= August Müller (ornithologist) =

German dealer of naturalia, entomologist and ornithologist (1853–1913)

August Müller (19 July 1853 in Eichelsdorf – 1913 in Berlin) was a German natural history dealer, entomologist and ornithologist.
August Müller studied natural sciences from 1877 to 1881 at the University of Halle and in 1880 at the Friedrich-Wilhelms-Universität zu Berlin, and received his doctorate in 1882 from the University of Erlangen with his dissertation Die Ornis der Insel Salanga sowie Beiträge zur Ornithologie der peninsula Malacca. A zoogeographical study that was printed by Gottfried Pätz in Naumburg an der Saale and published in the Journal für Ornithologie in the same year. During his studies in Halle an der Saale, he worked for the natural history dealer Wilhelm Schlüter (1828–1919) for a time. After 1882, August Müller took over the Natural History Institute "Linnaea", founded in 1879 by Hermann von Maltzan in Frankfurt am Main at Große Eschenheimer Straße 45, and later continued it in Berlin.

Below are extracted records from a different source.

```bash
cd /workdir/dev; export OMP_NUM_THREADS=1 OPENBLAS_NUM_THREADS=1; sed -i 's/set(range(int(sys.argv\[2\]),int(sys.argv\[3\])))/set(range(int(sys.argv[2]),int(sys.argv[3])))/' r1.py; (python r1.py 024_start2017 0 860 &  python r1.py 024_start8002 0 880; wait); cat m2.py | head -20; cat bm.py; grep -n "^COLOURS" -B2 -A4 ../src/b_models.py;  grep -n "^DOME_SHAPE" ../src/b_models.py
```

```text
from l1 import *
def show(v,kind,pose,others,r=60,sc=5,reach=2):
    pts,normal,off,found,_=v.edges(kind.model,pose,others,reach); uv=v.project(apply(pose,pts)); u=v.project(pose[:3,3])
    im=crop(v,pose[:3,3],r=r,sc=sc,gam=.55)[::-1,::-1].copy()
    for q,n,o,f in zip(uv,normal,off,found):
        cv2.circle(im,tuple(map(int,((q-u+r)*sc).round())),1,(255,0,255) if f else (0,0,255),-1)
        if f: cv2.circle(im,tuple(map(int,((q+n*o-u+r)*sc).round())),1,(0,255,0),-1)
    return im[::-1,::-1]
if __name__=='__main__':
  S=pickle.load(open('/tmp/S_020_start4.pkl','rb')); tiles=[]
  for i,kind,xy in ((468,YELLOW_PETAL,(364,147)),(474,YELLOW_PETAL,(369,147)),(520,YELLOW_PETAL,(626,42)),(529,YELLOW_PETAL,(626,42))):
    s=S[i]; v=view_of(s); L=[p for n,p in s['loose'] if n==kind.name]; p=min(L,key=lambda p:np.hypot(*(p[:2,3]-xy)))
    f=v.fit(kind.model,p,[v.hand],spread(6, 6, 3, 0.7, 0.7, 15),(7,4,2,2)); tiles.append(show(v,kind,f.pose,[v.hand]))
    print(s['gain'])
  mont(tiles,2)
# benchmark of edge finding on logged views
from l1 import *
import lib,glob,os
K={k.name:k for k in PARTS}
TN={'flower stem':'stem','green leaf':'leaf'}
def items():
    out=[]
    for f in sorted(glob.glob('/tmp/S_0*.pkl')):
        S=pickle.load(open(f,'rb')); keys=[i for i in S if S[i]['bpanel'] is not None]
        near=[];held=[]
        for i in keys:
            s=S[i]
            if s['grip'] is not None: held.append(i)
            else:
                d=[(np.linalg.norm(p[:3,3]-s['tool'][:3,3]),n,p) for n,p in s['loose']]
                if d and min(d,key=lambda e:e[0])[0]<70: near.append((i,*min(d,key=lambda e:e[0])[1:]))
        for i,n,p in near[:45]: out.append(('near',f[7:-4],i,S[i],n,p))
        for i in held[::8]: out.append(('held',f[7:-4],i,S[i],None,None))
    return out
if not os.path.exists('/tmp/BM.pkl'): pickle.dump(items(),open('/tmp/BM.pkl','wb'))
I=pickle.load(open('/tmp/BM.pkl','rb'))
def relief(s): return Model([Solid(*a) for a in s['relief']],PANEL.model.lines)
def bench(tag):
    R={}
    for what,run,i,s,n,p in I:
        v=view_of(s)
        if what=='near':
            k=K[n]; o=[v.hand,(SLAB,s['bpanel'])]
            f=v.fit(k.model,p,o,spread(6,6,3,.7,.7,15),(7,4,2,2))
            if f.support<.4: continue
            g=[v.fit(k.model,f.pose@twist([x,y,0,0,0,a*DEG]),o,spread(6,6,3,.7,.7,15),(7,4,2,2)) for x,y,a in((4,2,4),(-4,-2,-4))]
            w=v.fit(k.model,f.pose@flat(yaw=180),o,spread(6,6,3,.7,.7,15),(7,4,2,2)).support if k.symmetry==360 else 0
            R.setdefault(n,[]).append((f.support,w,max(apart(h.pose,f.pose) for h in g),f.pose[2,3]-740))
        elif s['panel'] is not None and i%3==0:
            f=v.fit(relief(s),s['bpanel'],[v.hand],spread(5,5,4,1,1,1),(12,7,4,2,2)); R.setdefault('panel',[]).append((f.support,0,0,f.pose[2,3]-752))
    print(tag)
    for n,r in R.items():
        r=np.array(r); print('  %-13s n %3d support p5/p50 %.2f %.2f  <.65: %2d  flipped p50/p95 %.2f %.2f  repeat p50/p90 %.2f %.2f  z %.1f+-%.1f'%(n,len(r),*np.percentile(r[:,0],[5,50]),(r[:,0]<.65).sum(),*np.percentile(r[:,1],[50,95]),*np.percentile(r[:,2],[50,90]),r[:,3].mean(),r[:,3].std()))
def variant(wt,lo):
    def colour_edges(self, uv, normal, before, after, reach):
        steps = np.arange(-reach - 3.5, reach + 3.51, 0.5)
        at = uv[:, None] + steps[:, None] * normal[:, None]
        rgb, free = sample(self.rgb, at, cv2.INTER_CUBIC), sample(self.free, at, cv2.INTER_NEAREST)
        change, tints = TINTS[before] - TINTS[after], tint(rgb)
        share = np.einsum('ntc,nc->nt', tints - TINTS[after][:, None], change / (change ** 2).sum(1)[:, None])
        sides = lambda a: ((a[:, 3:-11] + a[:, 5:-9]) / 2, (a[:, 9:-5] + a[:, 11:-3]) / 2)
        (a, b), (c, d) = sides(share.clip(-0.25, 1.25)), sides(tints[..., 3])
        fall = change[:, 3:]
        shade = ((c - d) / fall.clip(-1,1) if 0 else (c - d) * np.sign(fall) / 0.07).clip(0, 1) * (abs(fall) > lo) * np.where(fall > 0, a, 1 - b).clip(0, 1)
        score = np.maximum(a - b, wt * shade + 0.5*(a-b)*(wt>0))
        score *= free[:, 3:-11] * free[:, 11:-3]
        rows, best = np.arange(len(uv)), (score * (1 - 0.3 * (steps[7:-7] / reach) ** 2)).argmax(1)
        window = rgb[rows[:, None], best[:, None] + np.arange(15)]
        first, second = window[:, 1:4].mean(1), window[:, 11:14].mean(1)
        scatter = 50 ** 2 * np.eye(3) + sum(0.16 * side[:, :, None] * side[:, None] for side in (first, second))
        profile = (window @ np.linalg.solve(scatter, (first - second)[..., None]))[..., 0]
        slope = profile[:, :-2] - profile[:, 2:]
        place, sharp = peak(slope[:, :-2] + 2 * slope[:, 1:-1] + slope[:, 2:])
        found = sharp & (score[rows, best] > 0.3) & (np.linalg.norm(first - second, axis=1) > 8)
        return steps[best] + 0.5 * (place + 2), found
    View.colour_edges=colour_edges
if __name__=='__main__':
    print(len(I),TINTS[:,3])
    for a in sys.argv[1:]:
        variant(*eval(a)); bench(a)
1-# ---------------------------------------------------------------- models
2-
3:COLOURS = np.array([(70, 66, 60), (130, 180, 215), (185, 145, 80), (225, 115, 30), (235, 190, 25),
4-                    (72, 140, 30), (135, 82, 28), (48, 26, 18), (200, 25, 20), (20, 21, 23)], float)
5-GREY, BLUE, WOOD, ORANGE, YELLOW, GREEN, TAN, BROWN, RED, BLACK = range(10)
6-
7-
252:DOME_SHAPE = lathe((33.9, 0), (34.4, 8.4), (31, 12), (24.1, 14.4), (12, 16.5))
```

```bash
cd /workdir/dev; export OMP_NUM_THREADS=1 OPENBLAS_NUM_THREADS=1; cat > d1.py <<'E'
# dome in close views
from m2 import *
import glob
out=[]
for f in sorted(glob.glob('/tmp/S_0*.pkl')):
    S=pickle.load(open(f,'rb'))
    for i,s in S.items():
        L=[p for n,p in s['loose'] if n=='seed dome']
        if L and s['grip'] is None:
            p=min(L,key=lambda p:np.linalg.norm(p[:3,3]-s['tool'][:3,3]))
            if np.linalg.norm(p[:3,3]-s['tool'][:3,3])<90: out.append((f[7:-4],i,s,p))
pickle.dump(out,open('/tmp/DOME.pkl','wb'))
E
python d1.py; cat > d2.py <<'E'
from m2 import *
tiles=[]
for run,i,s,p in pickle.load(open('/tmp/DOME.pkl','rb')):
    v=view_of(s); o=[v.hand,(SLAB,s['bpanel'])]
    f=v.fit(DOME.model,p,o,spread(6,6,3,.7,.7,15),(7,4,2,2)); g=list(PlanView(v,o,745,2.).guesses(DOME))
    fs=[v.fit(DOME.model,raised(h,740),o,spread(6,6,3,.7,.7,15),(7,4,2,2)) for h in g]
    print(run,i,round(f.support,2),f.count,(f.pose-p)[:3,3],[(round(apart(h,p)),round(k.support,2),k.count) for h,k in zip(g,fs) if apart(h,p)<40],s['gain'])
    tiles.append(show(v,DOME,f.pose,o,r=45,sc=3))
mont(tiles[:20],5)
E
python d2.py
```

From 1887 it was located as the Natural History Institute "Linnaea" at Luisenplatz 6 in Berlin, where the zoologist Paul Matschie often worked and the entomologist and later natural history dealer Richard Haensch worked as an assistant in 1892. From 1894 onwards, the "Linnaea" was located in Berlin at Novalisstrasse 16 and later at Turmstrasse 19. The natural history and teaching materials business run by August Müller isolated insects of the world and sold teaching aids from the entire field of descriptive natural sciences.

He corresponded with Ernst Haeckel of the University of Jena and Franz Steindachner of the Natural History Museum in Vienna, was a corresponding member of the Offenbach Society for Natural History in 1880 and from 1880 a member of the German Ornithological Society led by Eugen Ferdinand von Homeyer and after 1885 a member of the Berlin Entomological Society, founded in 1856 by Ernst Gustav Kraatz.